The paradigm shifts operational responsibility from the user to the provider. In a traditional model, developers provision servers, manage operating systems, patch runtimes, and scale capacity in response to load. In a serverless model, the developer deploys a function — a discrete unit of code triggered by events such as HTTP requests, database changes, or message queue arrivals — and the platform handles everything else. This is not merely convenience; it is a restructuring of the cloud computing value chain, in which the unit of abstraction shifts from the server to the function.

The canonical implementation is function-as-a-service (FaaS), exemplified by AWS Lambda, Azure Functions, and Google Cloud Functions. These platforms execute user code in ephemeral containers that start on demand, process the event, and are destroyed when idle. The model excels for event-driven, spiky workloads: image processing, API backends, data transformation pipelines. It fails for long-running, stateful, or latency-sensitive applications where cold-start delays — the time required to provision a new container and initialize the runtime — can exceed acceptable thresholds.

From a systems perspective, serverless represents the logical endpoint of abstraction in cloud infrastructure. Where IaaS gave users virtual machines and PaaS gave users runtimes, serverless gives users execution. Each layer removes a category of operational concern — but also a category of control. The serverless developer cannot tune the garbage collector, cannot choose the kernel version, cannot predict the exact latency of a cold start.
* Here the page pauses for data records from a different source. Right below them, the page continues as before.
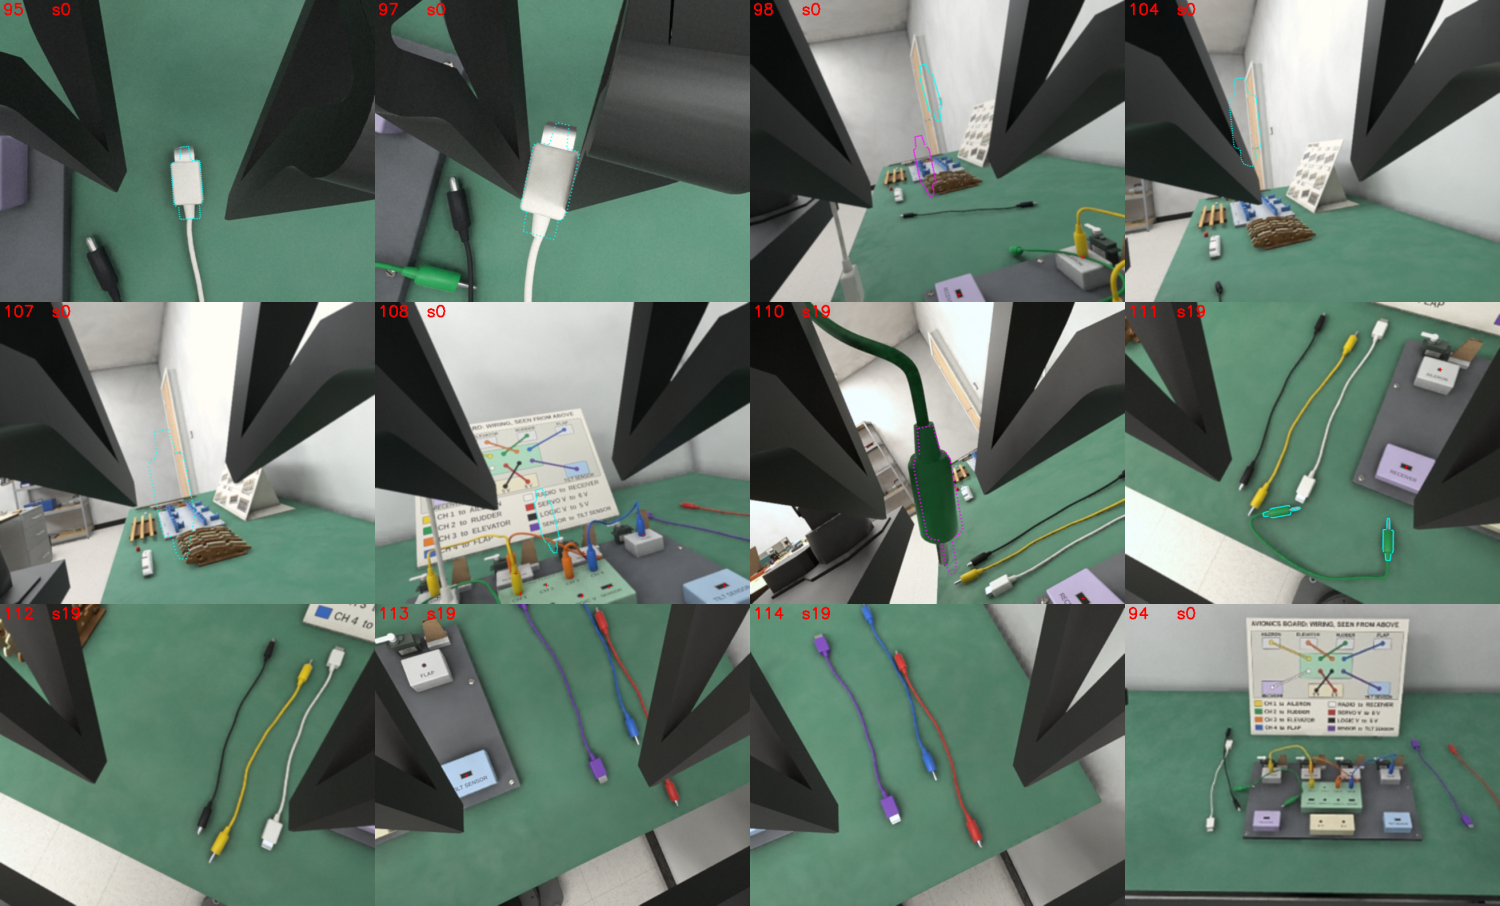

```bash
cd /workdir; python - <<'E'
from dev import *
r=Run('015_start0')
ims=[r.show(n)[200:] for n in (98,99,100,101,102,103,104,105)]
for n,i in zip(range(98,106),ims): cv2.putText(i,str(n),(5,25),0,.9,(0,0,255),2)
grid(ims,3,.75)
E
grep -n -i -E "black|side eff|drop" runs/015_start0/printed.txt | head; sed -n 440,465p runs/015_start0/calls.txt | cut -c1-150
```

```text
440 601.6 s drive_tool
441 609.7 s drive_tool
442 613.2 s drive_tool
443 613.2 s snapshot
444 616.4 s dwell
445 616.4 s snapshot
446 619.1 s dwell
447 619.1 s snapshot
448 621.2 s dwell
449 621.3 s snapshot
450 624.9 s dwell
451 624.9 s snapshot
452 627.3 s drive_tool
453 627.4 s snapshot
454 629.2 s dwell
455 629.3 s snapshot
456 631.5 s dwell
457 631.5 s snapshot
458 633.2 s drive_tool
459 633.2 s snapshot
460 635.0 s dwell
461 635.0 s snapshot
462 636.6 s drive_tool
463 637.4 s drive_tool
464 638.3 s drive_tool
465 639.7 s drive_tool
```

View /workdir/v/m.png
The trade-off is explicit: maximum operational simplicity in exchange for minimum operational control.

The serverless model has profound implications for programming language design. Languages with fast startup times — Go, Python, Node.js — dominate serverless deployments because their cold-start overhead is minimal. Languages with slow startup times — traditional Java on the HotSpot JVM — have historically been poor fits for serverless, a limitation that frameworks like Quarkus and GraalVM Native Image were explicitly designed to overcome.
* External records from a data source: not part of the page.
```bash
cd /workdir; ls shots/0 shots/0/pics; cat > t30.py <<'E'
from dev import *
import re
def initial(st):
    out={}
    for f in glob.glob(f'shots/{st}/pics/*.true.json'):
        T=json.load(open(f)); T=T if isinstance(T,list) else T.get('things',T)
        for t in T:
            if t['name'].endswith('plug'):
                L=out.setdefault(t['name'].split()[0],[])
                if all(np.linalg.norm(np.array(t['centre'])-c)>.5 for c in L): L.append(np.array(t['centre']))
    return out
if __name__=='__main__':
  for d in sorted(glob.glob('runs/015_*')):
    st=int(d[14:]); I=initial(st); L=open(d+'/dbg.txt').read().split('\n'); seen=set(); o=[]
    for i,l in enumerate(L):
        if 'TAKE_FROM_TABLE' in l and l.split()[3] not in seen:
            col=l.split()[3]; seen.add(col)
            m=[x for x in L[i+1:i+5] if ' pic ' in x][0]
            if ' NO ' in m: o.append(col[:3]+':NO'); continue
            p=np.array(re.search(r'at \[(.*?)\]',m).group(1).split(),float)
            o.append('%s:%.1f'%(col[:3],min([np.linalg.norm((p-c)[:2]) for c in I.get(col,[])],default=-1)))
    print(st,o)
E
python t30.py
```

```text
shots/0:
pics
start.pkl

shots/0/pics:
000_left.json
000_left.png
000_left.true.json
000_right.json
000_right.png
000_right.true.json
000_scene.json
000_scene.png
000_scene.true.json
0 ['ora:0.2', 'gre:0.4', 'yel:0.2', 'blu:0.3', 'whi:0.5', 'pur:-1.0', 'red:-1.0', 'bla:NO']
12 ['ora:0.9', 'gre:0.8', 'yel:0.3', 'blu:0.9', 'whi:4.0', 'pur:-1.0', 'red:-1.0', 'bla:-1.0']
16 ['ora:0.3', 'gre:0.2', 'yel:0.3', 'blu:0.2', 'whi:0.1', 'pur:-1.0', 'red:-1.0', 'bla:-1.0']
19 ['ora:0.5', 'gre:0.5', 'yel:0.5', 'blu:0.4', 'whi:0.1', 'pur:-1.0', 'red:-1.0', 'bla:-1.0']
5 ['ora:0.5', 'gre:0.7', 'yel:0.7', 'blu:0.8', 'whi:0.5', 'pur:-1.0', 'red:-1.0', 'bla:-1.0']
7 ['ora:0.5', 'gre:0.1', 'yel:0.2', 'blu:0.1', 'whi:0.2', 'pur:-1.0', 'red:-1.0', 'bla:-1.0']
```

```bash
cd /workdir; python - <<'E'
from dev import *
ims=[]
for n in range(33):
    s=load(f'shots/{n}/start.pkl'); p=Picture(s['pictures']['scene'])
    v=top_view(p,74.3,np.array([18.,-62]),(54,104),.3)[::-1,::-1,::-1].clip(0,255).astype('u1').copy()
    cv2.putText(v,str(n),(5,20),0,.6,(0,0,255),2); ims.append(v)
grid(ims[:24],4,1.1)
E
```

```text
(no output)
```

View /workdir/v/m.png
Serverless is not a technology but a contract: the developer promises to write stateless, event-driven functions, and the platform promises to run them at any scale without the developer managing infrastructure. The contract is elegant but brittle. When it breaks — when a function needs persistent state, when cold-start latency matters, when execution limits are exceeded — the developer discovers that 'serverless' was never server-less. It was server-elsewhere, and the elsewhere has its own constraints.